Saturday, July 14, 2012

Three poems by James Stout


Collective Arms

Her back wears lines of flesh-risen scars.
Her face a hidden mask of filth and smeared grease.
A muddy path of tears runs over her sooty cheek,
To tightly stretched lips
Which silently mouth, “I hate you!”
Over and over to the human race.

She bore us. Birthed us. Nursed us in our infancy.
Look at the gratitude for her gift of life—
Ravaged by vicious machines and explosives.
I swallow my rage. Piss lines to squelch the flames.

Why does she lay still and mute through it all?
She will die the silent sufferer and wait us out.
Our fate is hers, only we are too stupid to admit it.
Mankind’s collapse is fire and she, the phoenix.

Go, pick up her broken body in collective arms.
Hold her. Clean and bandage her. Arraign her in fine garments.
Place her on the throne of honor she deserves and worship.
Do not passively watch while we defile our mother earth.
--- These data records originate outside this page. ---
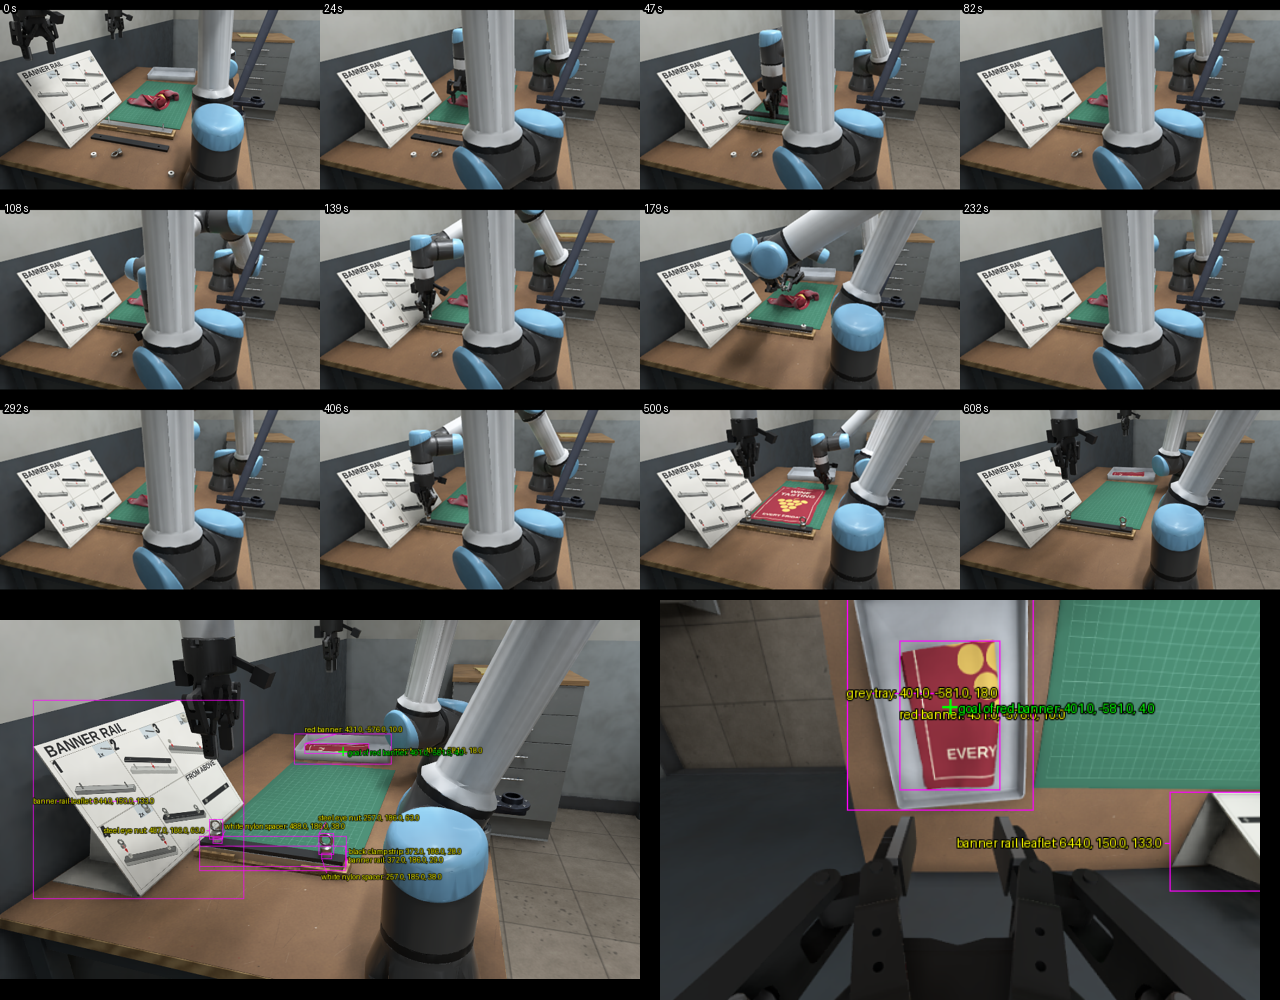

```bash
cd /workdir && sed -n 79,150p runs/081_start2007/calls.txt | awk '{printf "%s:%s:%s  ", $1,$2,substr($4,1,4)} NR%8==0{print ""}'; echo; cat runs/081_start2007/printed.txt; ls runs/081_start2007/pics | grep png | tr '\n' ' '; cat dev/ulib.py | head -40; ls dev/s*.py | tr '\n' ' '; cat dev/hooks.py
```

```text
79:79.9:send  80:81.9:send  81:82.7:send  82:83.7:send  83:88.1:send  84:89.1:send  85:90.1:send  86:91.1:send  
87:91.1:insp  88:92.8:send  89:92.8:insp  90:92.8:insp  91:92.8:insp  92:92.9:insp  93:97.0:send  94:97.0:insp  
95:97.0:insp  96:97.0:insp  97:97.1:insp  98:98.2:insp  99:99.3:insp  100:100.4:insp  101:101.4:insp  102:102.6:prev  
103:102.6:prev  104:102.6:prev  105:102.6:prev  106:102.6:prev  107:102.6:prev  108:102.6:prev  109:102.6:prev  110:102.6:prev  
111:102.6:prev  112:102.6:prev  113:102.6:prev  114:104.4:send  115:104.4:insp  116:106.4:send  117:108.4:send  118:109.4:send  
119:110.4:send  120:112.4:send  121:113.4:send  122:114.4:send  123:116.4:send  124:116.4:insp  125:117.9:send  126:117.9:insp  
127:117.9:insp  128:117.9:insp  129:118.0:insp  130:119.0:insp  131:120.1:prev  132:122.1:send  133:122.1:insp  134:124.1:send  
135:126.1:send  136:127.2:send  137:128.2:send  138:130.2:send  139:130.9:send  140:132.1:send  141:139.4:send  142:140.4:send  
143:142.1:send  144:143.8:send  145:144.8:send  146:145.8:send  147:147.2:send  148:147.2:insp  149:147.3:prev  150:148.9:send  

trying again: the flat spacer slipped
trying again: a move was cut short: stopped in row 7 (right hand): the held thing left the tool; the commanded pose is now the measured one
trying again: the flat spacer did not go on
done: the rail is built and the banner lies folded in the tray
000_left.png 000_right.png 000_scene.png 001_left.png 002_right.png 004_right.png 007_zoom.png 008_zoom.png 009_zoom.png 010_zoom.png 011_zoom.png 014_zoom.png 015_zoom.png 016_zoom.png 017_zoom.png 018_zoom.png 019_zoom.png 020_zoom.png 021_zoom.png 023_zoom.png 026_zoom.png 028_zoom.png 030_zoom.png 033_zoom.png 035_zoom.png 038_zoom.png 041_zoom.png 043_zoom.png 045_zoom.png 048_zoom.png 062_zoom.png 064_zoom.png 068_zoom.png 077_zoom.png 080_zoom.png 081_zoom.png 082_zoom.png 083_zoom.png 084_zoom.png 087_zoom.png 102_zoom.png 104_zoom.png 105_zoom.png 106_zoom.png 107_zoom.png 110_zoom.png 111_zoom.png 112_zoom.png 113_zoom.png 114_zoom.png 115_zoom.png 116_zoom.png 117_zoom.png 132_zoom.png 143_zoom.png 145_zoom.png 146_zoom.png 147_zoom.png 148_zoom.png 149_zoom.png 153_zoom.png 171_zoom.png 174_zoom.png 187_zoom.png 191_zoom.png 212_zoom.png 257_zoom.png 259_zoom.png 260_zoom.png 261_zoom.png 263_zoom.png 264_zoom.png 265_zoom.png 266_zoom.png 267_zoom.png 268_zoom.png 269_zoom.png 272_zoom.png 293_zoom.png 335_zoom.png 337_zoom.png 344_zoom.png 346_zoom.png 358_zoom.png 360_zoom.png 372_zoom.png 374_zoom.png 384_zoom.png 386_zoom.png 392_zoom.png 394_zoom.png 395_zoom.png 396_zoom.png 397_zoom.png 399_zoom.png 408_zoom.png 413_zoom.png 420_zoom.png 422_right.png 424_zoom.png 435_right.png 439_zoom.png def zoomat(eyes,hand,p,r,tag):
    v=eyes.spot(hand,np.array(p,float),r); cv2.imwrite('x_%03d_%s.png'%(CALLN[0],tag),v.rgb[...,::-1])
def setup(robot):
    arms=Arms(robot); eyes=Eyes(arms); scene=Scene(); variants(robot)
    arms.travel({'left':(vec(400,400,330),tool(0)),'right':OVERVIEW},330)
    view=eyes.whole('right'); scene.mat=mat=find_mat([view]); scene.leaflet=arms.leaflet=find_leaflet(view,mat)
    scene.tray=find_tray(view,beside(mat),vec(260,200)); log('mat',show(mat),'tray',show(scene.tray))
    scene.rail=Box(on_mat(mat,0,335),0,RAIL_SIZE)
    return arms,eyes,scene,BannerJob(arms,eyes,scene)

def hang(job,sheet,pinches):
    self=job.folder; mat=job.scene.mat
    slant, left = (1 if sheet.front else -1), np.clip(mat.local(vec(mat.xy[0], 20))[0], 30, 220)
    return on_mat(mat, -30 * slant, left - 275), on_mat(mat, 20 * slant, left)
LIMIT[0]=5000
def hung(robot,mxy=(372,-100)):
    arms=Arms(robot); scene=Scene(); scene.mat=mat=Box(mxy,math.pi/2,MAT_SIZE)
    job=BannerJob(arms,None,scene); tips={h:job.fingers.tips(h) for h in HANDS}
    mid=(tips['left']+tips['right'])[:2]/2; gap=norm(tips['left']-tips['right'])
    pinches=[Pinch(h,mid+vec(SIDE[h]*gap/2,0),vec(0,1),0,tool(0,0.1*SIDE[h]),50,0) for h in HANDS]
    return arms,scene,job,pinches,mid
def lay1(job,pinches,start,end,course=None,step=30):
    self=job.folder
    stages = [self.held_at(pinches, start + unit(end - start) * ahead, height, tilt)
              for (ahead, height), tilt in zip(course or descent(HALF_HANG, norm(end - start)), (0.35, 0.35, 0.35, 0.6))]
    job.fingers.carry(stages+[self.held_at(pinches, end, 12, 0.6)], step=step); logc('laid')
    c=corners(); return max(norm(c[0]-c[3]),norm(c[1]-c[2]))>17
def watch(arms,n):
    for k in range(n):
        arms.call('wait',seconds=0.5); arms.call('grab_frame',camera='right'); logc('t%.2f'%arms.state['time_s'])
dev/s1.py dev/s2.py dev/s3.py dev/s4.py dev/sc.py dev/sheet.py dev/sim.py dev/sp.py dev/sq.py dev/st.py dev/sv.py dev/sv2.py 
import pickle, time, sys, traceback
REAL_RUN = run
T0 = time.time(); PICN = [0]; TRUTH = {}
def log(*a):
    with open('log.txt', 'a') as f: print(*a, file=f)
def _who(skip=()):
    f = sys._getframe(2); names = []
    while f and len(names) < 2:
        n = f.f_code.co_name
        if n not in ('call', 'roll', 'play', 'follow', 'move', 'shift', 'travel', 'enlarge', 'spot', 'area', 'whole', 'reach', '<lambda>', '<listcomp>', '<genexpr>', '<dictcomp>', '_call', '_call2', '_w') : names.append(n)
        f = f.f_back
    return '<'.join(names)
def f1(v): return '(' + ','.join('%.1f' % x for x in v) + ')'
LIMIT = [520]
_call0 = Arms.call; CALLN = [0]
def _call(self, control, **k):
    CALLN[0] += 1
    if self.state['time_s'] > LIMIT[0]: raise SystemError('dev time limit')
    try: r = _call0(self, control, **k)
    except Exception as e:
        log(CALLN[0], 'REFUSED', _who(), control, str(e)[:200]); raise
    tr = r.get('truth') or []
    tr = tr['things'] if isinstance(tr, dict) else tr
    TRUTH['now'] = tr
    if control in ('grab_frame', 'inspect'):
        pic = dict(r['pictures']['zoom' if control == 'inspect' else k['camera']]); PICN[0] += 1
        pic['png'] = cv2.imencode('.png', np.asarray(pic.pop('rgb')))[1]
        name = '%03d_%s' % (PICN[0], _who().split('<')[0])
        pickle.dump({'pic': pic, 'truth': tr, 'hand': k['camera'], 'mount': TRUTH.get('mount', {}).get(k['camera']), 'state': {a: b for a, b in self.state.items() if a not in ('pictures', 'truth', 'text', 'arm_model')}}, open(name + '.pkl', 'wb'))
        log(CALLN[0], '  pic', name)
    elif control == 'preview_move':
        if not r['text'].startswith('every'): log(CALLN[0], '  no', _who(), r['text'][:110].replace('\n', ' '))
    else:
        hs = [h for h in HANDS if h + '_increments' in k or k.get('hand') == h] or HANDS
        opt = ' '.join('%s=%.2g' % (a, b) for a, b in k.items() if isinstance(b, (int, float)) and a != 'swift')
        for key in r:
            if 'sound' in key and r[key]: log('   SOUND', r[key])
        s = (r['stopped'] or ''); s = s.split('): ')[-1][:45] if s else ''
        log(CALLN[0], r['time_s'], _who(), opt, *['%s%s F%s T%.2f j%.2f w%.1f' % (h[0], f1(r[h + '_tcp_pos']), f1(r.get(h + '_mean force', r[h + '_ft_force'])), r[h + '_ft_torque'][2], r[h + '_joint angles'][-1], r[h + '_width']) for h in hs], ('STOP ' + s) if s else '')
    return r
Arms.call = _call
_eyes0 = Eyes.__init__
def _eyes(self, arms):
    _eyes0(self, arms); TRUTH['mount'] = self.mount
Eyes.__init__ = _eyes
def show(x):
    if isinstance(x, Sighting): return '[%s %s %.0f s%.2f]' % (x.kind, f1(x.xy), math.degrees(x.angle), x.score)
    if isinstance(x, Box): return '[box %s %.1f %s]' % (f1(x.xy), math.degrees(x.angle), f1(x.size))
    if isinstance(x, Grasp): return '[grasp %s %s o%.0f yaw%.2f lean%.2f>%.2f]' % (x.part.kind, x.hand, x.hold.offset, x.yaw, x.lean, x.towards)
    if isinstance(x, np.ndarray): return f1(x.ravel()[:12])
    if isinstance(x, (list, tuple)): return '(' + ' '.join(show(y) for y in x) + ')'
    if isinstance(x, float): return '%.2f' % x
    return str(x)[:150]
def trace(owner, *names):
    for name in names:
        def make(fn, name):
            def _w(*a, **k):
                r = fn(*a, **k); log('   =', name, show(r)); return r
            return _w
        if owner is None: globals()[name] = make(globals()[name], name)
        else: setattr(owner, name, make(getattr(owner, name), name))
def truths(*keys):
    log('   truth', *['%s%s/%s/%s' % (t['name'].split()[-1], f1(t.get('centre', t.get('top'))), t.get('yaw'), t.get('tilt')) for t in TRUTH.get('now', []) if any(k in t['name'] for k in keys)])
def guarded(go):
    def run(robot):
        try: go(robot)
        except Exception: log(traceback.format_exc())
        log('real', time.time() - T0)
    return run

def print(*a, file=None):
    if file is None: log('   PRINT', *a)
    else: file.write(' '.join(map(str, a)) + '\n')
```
Drip, Drip, Down the Drain

Possibility abounds in almost everything.
As I stay down on my knees, eyes shut tight each day
Apollo makes his rounds lines deepen on my face
With each passage choices diminish and opportunities decrease
I can always look back wistfully or ahead with hope
Here, now—whoops, already gone and too late
Ephemeral contentment eludes every grasp
Goes drip, drip, through my fingers
And down the drain
Drip, drip, down
The drain.




Archetypical You

A digital camera captures your image in 10.0 mega pixels
Your face attempts to conceal years of mutilated memories
A mask to try and hide between molecules and mind.
As they travel through lenses, betraying your secrets on a photograph,
That character you play falls away—briefly—but long enough
Your lip curls into a sneer.
Now you want to explain, give reason for this sui generis
Not necessary—you cannot change anything before now
Your parents? Your town and country? The universe is a sad place

And you are who you are.





James Stout teaches Middle School Language Arts in Morrisville, North Carolina. He has two children, three dogs, and seven chickens. He enjoys sunshine and his blueberry shrubs.